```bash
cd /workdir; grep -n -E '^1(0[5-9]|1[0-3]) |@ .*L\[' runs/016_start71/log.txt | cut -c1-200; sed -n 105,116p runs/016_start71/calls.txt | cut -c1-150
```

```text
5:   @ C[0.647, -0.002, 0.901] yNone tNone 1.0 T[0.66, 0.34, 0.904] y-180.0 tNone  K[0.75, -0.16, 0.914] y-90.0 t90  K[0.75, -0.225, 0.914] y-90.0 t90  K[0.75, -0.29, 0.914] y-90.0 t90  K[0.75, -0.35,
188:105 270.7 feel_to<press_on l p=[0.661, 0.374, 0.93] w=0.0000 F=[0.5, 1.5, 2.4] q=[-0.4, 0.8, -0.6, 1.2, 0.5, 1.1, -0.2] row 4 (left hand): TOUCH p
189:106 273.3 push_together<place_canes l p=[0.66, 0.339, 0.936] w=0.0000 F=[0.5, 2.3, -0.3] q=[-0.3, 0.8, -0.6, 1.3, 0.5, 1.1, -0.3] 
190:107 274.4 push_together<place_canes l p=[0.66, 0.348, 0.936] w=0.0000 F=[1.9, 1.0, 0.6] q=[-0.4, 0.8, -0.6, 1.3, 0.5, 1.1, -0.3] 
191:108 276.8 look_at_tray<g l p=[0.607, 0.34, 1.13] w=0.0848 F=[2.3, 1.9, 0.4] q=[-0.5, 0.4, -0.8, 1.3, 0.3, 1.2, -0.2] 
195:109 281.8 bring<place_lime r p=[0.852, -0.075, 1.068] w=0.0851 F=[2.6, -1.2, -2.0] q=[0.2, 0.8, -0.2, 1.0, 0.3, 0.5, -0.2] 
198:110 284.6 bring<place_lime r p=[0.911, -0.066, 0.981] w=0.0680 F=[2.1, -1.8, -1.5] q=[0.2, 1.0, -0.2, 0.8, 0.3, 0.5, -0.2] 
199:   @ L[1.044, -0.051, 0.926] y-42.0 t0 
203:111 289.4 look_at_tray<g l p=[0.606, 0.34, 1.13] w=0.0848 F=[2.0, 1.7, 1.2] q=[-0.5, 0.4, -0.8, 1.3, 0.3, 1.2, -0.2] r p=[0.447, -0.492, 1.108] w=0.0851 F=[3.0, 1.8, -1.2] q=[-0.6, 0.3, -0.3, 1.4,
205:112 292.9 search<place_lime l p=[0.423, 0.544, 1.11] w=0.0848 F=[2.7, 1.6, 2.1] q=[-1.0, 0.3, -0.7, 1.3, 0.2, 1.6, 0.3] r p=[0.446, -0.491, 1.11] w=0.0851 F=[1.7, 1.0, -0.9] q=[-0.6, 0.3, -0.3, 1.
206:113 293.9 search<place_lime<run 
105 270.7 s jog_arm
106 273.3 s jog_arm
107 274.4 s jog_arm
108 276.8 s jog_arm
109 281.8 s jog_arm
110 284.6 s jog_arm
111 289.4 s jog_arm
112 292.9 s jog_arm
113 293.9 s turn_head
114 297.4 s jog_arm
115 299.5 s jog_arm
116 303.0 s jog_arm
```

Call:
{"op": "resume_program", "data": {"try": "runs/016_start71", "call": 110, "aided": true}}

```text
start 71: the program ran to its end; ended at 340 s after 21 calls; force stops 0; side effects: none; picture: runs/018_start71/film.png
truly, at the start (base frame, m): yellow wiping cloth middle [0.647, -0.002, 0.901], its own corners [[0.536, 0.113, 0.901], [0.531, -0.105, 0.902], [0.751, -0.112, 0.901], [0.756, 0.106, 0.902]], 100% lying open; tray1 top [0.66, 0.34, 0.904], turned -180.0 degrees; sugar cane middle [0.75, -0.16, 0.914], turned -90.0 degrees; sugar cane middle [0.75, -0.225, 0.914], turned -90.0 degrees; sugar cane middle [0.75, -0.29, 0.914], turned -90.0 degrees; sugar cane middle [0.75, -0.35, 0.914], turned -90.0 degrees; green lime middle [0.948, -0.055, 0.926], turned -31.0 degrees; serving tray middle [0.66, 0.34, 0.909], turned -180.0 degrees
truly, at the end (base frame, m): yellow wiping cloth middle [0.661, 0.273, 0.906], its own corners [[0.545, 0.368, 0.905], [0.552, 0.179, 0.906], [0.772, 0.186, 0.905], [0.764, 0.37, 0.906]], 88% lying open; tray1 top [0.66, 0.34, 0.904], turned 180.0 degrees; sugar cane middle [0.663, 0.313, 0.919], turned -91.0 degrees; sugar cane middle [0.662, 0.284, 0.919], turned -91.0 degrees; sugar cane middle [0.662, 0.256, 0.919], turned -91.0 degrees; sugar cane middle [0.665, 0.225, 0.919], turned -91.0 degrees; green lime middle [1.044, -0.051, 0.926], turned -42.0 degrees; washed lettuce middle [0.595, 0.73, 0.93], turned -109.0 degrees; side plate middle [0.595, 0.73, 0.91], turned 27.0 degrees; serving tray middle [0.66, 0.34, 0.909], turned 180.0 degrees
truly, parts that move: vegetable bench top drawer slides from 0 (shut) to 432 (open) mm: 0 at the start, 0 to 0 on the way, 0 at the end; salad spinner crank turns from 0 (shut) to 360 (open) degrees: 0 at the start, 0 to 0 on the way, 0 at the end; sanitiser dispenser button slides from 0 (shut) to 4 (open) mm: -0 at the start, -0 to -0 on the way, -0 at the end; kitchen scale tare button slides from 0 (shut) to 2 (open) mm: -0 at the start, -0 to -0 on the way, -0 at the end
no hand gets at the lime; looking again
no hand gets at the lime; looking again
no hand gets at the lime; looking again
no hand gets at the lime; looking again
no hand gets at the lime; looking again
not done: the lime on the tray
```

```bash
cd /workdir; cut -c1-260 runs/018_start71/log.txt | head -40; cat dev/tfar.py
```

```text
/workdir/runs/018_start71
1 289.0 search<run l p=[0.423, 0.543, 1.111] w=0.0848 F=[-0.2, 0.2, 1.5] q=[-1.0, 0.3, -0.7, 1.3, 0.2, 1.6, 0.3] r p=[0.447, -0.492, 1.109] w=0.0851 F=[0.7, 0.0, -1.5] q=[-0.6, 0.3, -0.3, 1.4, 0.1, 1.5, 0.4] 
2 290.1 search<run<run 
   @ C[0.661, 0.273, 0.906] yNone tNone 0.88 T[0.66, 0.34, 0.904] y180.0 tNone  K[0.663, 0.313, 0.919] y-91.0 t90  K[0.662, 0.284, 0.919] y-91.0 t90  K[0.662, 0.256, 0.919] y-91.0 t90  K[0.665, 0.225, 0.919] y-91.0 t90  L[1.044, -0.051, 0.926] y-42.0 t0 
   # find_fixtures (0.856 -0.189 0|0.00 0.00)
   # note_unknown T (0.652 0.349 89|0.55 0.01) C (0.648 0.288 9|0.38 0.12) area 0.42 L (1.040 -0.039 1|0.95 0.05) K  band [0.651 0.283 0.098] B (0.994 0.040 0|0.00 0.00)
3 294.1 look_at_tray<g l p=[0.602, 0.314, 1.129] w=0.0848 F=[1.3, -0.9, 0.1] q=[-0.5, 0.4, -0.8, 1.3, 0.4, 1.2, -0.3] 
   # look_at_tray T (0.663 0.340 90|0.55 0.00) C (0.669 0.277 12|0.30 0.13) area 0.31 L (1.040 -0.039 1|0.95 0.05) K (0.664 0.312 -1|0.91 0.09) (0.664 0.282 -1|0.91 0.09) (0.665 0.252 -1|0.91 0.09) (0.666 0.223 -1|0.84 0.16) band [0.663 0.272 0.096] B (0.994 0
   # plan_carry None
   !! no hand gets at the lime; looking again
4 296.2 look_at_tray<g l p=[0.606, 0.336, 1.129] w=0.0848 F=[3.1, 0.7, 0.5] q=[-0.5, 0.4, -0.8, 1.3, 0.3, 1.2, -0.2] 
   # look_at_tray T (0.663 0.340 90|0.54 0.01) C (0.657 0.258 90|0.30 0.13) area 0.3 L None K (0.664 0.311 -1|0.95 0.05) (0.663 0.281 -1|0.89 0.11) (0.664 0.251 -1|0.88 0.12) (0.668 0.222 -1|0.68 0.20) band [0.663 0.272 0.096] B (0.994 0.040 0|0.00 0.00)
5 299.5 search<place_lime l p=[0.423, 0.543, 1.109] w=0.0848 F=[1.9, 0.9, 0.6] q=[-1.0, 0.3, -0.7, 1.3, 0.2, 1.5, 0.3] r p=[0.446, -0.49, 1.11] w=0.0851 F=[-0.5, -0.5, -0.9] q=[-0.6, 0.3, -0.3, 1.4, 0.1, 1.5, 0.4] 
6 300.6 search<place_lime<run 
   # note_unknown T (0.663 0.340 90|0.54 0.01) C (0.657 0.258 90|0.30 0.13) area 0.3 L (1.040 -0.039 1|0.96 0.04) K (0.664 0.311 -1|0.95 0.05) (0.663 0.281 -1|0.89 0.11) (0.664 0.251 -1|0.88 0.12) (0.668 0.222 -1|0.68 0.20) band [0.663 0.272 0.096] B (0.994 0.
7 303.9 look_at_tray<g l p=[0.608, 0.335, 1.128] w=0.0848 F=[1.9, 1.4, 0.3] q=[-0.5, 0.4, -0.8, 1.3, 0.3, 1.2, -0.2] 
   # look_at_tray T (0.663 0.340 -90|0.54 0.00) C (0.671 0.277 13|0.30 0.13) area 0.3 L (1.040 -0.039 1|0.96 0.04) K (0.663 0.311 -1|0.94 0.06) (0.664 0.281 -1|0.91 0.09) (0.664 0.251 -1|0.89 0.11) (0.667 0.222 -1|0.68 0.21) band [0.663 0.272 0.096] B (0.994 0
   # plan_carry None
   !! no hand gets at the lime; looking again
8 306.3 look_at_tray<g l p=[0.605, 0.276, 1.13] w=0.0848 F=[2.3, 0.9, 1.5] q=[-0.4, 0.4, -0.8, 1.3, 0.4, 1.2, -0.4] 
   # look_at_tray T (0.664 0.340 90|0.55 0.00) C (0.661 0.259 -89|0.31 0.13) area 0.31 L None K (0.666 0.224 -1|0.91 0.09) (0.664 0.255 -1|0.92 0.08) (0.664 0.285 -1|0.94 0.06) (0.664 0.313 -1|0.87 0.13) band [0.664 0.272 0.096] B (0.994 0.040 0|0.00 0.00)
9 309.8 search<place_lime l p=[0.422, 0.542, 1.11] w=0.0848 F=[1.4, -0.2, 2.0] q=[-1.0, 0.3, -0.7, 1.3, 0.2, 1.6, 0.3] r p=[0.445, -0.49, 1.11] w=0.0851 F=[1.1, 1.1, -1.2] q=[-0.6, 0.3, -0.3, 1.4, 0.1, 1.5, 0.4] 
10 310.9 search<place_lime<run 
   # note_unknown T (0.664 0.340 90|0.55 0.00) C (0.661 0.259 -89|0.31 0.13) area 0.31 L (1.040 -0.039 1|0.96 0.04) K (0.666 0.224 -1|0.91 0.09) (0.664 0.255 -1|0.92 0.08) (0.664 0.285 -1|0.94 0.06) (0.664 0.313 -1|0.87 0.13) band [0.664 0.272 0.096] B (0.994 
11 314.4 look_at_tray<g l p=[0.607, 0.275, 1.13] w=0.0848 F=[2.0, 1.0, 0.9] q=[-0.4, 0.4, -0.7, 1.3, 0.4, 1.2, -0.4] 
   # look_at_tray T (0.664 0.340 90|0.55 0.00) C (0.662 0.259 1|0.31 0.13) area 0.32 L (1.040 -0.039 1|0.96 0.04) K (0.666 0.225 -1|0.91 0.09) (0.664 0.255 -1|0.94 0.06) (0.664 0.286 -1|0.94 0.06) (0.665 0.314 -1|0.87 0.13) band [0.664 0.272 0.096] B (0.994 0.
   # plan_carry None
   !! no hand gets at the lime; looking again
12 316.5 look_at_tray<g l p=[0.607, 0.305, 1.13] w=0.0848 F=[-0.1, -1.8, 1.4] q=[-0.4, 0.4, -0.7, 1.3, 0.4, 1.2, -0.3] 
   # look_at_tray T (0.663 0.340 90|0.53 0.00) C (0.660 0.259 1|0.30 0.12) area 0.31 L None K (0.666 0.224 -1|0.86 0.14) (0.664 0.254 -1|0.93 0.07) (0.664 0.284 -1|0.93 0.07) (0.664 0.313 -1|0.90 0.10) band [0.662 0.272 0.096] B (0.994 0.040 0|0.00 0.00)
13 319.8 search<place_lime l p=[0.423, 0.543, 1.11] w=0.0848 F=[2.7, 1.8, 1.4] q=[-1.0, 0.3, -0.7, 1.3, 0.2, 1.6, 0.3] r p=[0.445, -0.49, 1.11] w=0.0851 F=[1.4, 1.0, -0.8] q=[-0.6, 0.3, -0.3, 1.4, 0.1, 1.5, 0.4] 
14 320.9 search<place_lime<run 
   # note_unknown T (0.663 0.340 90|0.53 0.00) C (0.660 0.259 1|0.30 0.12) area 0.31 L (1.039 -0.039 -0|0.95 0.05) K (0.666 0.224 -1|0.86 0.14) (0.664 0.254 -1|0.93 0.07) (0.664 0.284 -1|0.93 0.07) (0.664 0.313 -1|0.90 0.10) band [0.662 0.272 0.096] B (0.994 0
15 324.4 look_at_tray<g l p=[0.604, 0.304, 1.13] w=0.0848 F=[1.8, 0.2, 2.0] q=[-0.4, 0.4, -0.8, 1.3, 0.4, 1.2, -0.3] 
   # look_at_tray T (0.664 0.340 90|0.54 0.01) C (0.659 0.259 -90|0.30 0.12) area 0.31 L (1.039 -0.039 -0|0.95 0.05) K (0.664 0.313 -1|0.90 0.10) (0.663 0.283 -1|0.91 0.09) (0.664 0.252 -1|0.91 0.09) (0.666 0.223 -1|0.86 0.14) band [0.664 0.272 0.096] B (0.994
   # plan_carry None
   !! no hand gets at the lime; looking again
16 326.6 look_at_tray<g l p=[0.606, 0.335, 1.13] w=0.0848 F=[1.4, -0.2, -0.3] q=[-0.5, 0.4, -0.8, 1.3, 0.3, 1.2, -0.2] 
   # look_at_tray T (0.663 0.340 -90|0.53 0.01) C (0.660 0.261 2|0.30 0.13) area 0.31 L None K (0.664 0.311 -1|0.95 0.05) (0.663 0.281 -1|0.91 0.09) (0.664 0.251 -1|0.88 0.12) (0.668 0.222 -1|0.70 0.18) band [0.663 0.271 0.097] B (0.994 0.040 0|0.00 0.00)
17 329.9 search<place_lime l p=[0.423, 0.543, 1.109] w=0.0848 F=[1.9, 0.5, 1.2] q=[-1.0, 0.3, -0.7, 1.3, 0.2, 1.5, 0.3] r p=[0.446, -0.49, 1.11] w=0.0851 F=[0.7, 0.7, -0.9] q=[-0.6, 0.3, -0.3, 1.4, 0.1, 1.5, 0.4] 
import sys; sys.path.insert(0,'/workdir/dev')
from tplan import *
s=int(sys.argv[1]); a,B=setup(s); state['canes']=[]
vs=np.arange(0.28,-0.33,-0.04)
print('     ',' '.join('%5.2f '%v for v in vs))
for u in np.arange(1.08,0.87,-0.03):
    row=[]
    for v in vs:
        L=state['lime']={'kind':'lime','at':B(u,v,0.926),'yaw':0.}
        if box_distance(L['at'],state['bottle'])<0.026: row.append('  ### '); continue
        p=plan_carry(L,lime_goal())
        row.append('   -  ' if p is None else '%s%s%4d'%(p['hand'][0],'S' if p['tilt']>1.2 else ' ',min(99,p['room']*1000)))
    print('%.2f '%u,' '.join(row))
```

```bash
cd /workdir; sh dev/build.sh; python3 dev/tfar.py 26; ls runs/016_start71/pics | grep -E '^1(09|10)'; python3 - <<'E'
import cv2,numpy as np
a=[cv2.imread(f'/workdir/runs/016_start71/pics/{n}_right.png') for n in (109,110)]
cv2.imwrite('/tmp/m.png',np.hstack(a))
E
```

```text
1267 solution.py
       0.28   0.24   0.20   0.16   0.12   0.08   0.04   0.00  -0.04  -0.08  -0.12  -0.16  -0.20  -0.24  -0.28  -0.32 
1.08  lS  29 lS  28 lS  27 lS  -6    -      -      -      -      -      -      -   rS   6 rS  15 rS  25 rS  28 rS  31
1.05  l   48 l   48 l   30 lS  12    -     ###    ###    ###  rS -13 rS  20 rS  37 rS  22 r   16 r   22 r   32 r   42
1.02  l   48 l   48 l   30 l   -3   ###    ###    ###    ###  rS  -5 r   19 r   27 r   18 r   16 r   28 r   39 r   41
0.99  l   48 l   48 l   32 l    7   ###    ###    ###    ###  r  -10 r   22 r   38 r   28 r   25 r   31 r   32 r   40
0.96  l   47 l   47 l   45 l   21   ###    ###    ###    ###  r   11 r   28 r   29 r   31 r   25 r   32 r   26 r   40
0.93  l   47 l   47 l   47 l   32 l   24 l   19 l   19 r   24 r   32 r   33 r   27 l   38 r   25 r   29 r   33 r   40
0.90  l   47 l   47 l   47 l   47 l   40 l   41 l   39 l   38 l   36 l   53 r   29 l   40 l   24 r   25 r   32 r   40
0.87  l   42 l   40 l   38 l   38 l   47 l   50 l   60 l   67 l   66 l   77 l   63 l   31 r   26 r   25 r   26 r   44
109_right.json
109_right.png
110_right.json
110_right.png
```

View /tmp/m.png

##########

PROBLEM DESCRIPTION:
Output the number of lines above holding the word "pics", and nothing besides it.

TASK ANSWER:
2